Vivian
baru saja melangkah keluar dari apartemen ketika sosok Ael tiba-tiba saja
muncul dan menghalangi jalannya. Tubuhh menjulang itu berdiri tepat di depan
Vivian sambil menyedekapkan tangannya. Mood
Vivian yang sedang cerah-cerahnya tiba-tiba berubah mendung. Gloomy seketika. Dengan kesal ia
bergeser ke kanan untuk melanjutkan langkahnya tapi dengan cepat Ael kembali
menghalanginya. Akhirnya ia bergeser kea rah kiri, namun lagi-lagi Ael menutup
aksesnya untuk keluar.
“Minggir deh! Gue udah telat!” Perintahnya.
“Gue mau bikin perjanjian dulu sama lo!” Tegas Ael.
Vivian mengerutkan keningnya. Perjanjian? Perjanjian apa?
Jual-beli? Hutang-piutang? “Gue nggak ada waktu buat maen-maen nggak jelas sama
lo!”
“Siapa yang mau main-main sih Yang. Gue serius!”
“Ya udah apaan?” Akhirnya Vivian pasrah. Tidak ada
gunanya berdebat lama-lama dengan makhluk sinting di depannya ini. Yang ada
waktunya semakin terbuang percuma.
“Oke! Gue mau, ntar siang lo makan siang bareng gue!”
Jawab Ael. Sama sekali bukan tawaran atau permintaan. Itu pernyataan yang jelas
sekali tidak bisa dibantah.
“Nggak bisa! Gue ada janji mau makan bareng Indra.” Tolak
Vivian. Dirinya memang sudah ada janji untuk makan siang bersama Indra – atasan
sekaligus sahabatanya sejak kuliah.
Ael mengerutkan keningnya. Sejak kapan Ivy punya pacar?
Tanyanya dalam hati. “Indra siapa?” Tanyanya kepo.
“Kepo banget sih lo!” Vivian merasa tidak perlu menjawab
pertanyaan Ael. Waktunya justru akan semakin terbuang percuma. “Udah ya Ael.
Gue nggak punya banyak waku. Gue udah telat!”
“Nggak peduli! Lo nggak iya-in, lo nggak ngantor!” Jawab
Ael tidak peduli. Vivian menggeram dalam hati. Ia mengutuki dirinya sendiri
yang sialnya harus bertemu dengan orang yang cuek, nggak peduli dan percaya
dirinya sejuta seperti laki-laki menyebalkan ini.
“Oke! Tapi gue harus ngomong dulu sama Indra.” Lagi-lagi
Vivian hanya bisa pasrah. Di-iyain aja deh. Nggak mungkin gue nggak masuk
kantor, walaupun sebenernya gue rasa gue butuh banget libur sekarang.
‘Indra itu siapa sih?” Lagi-lagi Ael menanyakan Indra.

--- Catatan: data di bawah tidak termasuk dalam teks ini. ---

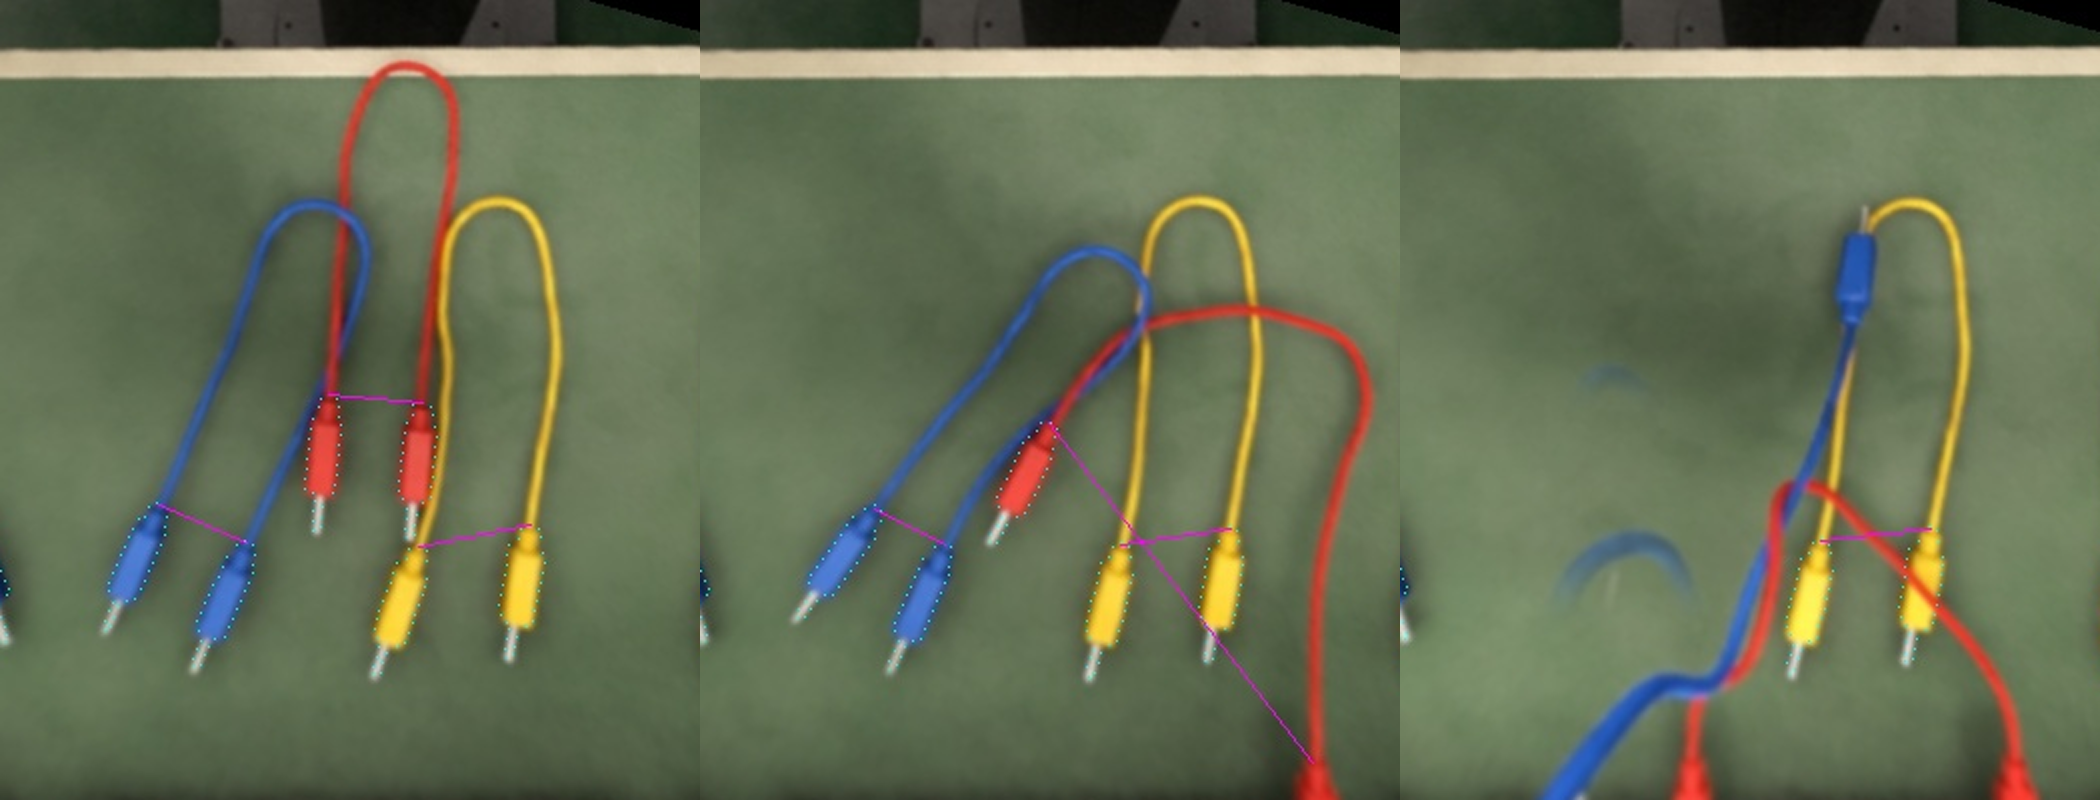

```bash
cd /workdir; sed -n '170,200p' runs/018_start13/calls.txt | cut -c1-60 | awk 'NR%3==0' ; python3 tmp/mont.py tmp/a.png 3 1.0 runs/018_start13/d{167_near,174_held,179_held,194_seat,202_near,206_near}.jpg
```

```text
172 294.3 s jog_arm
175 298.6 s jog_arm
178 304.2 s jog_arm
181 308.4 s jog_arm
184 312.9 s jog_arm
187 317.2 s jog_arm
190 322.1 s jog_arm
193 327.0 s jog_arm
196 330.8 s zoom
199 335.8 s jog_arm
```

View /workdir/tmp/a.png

Bête juga dia kalo dari tadi nanya tapi nggak dijawab-jawab. Baru saja Vivian
hendak menjawab…. “Jawab aja langsung. Nggak usah ngatain gue kepo.” Sambungnya.
Vivian menarik napas panjang. “Atasan gue!” Jawab Vivian
akhirnya. Ael tidak berkomentar. Ia hanya memandang Vivian dengan tatapan
menyelidik. Seorang sekertaris makan siang dengan atasannya. Bukan berarti
tanpa alsan, kan? Pasti ada sesuatu.
“Biar gue aja yang ngomong!” Ucap Ael tiba-tiba.
“Ha?” Vivian hanya melongo mendengarnya. Otaknya masih
berusaha mencera apa yang baru saja dikatakan Rafael. Ael mau ngomong sama
Indra? Mau ngomong apa? Tiba-tiba Rafael menarik salah satu tangan Vivian dan
menyeretnya untuk mengikutinya.
“Eh…eh… tunggu tunggu! Lo mau bawa gue kemana?” Vivian
bertanya di sela-sela langkah tergesanya yang berusaha menyeimbangkan dengan
langkah-langkah panjang Rafael. “Lepasin! Sakit tau!” Teriaknya. Tapi Ael sama
sekali tidak menggubris teriakan Vivian itu. Yang ada cengkramannya malah
semakin kuat dan ia semakin menyeret Vivian.